We don’t connect the dots of our media-driven, fear-based culture and how it’s making us inept, impotent and frankly, soft. We’re weak where we need to toughen up and we’re distracted or ignorant where it comes to the actual legitimate fears we should be concerned with.

  • Despite a tragic and pronounced epidemic of addiction, no one seems to notice the correlation that many kids (and adults) are more heavily medicated than ever. Furthermore, no one seems to mind the constant bombardment of aggressive advertising touting highly addictive substances from processed sugar to alcohol to prescription drugs.

  • Despite the alarming trend of growing suicide rates, we pay little attention to the compulsive nature of screen time and social media, which are correlated with depression and anxiety.

  • Despite guns killing almost 1300 kids each year and the appalling epidemic of mass shootings and school shootings, we’re too self absorbed and politically polarized to actually get anything done about it.

  • Despite a massive looming threat from the critical state of the environment, many are unwilling to adjust their lifestyle and consumption habits. 

The obvious question we should be asking related to issues of safety is the query “Is It working?” Seat belts undoubtedly work.
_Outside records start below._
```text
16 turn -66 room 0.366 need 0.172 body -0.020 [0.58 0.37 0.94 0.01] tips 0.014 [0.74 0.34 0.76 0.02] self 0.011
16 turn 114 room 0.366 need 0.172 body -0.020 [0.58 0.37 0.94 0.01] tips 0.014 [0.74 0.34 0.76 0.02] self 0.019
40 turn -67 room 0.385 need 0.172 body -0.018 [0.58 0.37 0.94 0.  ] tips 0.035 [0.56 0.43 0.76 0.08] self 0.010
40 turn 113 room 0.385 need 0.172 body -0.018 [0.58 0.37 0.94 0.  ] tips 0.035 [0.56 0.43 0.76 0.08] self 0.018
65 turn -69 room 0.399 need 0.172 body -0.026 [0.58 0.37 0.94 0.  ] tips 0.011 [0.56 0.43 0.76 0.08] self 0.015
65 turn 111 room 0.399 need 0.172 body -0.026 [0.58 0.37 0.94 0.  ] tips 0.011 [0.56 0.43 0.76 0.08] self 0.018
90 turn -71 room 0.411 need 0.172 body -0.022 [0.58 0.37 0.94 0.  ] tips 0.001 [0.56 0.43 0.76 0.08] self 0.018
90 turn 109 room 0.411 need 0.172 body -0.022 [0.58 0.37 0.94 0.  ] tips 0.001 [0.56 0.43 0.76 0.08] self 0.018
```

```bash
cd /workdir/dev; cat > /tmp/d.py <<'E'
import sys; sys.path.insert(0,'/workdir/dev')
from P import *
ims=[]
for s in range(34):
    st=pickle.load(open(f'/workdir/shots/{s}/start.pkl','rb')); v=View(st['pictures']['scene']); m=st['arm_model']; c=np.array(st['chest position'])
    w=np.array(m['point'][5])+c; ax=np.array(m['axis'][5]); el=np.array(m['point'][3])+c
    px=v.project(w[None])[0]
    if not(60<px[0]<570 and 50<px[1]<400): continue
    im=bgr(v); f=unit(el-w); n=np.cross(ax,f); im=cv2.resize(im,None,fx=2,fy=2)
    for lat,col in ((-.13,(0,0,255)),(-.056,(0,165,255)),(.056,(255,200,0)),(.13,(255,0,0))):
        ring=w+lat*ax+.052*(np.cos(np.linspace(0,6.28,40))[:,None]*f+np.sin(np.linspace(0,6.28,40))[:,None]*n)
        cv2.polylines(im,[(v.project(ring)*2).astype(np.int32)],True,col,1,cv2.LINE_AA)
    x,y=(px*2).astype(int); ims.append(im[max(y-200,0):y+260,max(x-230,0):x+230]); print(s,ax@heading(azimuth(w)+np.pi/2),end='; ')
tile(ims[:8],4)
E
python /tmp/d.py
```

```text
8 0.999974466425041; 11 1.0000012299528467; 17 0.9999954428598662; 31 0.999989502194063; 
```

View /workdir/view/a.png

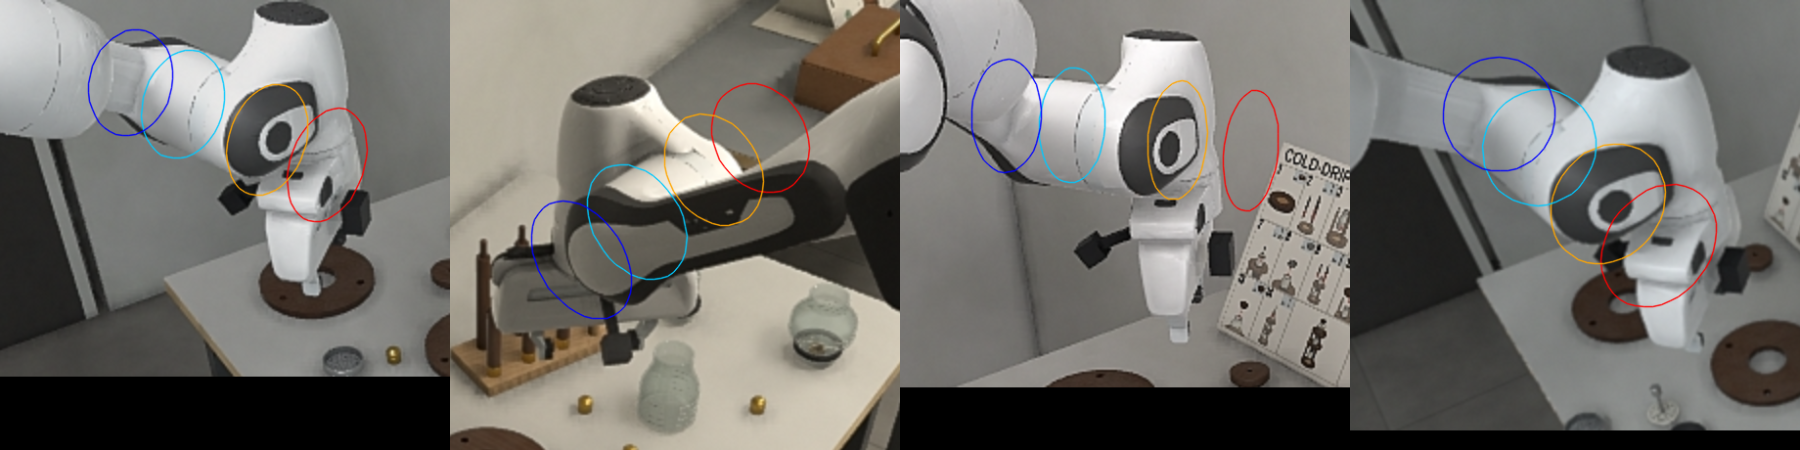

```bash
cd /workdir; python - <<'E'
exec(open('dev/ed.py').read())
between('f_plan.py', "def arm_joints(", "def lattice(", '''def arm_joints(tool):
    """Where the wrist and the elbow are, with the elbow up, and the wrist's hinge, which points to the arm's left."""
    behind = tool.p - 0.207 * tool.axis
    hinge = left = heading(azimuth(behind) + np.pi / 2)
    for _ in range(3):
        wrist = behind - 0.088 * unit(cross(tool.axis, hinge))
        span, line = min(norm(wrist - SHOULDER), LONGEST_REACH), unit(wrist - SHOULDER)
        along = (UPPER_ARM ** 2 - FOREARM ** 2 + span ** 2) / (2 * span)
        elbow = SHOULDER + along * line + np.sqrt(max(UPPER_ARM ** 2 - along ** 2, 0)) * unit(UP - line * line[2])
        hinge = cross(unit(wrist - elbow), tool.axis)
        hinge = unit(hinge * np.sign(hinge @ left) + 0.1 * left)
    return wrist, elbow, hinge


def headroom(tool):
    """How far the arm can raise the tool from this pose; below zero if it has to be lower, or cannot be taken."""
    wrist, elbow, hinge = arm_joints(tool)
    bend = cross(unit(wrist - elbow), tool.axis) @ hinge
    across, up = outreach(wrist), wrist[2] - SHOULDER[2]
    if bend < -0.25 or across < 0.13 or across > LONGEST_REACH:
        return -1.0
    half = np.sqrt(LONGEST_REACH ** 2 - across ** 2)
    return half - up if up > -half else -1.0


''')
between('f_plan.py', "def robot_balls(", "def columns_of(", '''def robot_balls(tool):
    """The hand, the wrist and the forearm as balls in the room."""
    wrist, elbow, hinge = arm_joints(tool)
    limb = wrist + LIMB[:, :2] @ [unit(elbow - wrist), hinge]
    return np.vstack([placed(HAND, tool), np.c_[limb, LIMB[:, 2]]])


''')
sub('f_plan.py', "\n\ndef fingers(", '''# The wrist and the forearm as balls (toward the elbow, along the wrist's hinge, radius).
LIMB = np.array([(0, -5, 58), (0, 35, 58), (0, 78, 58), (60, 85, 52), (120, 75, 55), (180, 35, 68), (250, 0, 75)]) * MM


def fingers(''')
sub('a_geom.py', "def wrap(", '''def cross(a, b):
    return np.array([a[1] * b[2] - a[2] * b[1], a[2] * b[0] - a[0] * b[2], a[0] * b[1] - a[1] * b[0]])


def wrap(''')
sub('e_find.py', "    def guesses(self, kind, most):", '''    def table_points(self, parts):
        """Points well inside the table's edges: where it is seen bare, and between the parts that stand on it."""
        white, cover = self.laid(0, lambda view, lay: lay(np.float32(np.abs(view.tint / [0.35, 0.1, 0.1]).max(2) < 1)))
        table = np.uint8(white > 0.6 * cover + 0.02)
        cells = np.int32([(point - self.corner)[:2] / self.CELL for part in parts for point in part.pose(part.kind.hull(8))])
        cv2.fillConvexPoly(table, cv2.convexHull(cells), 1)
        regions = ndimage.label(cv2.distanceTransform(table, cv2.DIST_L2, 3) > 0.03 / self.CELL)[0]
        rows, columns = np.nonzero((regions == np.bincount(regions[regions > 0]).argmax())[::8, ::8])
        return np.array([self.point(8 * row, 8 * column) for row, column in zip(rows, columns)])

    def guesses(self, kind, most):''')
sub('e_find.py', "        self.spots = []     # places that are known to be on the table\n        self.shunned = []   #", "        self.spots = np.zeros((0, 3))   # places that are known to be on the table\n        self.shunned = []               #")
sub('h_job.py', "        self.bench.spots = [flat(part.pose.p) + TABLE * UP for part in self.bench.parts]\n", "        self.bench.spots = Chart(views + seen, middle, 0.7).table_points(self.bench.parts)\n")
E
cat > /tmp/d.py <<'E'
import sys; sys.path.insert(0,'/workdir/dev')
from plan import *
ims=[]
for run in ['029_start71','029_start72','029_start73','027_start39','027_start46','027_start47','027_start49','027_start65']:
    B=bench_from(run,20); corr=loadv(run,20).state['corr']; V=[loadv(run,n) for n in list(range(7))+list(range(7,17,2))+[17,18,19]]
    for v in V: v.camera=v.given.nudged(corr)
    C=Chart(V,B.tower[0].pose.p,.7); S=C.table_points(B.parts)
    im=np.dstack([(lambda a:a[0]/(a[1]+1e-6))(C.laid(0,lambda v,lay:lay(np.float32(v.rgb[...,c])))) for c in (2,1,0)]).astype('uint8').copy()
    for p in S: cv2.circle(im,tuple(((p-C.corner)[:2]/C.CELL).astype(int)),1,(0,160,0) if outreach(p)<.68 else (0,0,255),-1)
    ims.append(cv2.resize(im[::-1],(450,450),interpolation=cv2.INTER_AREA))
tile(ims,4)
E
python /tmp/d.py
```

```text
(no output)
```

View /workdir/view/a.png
Without question, bike and ski helmets work. But ‘safe’ zones and ‘helicopter' parenting do nothing but perpetuate a culture of fear and ineptitude. Prescription drug ads do nothing but create a frenzy of drug use and abuse.

False ideologies on both sides of the political spectrum are to blame for our coddled and contemptuous society. Many shamefully fear monger by demonizing those that look, pray and love differently. Others left lack courage in standing up to political correctness run amok. We are now a nation of wimps and whiners thanks in large part to the unintended consequences of overparenting and the ridiculous notion of “safetyism.” 

The fact is we are much safer than we think from the issues that garner the most attention like crime and terrorism. Yet paradoxically, we’re also in much more danger than we’re aware from the issues that lurk beneath the surface of popular thought. While we’re busy fretting over immigrants, terrorists and peanuts, threats of our own psyche (addiction, mental health and suicide) are literally killing us. Because of these threats, for the second year in a row, as a nation we are facing a declining life expectancy.

If we are to succeed personally, culturally and environmentally, we need a balanced approach to fear and safety. I’m not advocating for a return to the careless attitudes of my free-swinging childhood. But it’s time to bring that pendulum back to the center if just a bit. It’s time for us to face the music and stand up to fear instead of promoting and succumbing to it.